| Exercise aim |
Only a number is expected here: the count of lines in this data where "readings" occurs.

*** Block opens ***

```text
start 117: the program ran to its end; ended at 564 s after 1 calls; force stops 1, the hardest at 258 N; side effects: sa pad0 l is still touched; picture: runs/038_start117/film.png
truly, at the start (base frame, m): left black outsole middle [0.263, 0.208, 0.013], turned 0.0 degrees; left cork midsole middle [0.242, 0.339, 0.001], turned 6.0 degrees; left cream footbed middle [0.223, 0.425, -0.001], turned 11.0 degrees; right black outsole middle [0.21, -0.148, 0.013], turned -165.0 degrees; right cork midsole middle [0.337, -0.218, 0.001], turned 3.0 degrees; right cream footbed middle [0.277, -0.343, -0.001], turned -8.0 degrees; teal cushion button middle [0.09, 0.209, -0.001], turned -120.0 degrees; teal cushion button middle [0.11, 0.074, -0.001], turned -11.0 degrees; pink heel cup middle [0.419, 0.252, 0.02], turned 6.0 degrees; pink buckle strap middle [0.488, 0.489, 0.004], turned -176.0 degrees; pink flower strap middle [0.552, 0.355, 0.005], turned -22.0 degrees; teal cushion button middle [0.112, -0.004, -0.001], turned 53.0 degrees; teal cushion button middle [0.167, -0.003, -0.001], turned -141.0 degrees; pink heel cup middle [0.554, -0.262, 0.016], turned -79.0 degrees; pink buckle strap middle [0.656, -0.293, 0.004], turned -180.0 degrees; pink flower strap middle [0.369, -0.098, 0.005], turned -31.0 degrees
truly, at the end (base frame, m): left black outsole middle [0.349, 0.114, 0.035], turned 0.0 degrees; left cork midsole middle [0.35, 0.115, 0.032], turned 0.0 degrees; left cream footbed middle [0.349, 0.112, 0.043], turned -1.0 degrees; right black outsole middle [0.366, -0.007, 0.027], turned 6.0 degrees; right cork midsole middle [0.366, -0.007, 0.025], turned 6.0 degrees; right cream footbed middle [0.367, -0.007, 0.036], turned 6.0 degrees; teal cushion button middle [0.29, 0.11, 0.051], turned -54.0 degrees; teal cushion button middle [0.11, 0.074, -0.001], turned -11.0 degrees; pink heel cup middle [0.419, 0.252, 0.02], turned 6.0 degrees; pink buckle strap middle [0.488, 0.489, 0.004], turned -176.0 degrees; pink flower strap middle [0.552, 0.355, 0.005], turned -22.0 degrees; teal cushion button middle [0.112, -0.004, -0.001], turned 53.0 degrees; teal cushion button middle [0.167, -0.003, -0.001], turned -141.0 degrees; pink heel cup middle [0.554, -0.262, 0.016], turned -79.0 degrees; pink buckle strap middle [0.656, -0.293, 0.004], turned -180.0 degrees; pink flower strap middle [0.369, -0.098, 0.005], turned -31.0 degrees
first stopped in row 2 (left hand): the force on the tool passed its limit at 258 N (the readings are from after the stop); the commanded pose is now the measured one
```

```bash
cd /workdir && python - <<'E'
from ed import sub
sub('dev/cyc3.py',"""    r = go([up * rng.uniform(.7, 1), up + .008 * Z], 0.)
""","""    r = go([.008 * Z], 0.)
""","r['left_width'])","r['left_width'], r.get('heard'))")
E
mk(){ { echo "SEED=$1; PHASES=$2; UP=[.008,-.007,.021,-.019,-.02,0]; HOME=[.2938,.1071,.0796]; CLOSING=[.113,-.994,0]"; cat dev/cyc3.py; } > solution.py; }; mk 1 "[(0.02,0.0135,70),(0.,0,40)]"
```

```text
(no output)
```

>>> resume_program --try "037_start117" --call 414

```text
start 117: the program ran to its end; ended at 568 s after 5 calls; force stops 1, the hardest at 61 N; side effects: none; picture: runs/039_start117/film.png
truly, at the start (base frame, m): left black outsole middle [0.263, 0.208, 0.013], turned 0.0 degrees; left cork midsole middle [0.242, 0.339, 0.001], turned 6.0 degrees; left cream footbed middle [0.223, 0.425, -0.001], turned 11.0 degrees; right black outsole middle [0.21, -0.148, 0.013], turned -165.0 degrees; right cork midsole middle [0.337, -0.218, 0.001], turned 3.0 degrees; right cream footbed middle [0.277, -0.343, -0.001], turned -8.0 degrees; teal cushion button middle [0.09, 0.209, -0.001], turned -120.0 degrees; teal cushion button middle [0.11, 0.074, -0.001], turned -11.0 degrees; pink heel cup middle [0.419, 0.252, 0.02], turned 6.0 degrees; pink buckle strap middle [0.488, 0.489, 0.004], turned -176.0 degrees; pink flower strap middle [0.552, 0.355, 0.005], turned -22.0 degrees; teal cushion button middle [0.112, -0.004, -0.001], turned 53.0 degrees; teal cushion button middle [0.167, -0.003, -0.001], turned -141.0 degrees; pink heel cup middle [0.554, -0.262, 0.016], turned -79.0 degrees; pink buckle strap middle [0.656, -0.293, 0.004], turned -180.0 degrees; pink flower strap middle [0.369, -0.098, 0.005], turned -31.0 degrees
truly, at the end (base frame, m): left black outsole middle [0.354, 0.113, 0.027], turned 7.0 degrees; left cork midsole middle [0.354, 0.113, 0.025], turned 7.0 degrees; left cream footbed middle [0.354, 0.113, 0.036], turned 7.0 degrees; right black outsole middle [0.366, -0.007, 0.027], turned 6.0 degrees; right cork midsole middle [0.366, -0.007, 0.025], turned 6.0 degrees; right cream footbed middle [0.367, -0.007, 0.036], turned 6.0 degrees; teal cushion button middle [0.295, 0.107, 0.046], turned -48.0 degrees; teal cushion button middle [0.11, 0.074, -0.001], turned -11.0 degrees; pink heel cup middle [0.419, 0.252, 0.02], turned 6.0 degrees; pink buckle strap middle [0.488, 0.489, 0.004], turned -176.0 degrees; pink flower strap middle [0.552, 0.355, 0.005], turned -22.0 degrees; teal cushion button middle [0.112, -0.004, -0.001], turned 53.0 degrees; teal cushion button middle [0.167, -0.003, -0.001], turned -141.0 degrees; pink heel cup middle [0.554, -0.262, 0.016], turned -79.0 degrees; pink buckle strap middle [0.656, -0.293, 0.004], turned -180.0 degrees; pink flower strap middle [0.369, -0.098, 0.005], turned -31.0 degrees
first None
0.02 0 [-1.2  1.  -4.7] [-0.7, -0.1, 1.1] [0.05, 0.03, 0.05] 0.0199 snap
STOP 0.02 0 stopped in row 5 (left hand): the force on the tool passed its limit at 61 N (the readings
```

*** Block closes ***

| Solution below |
2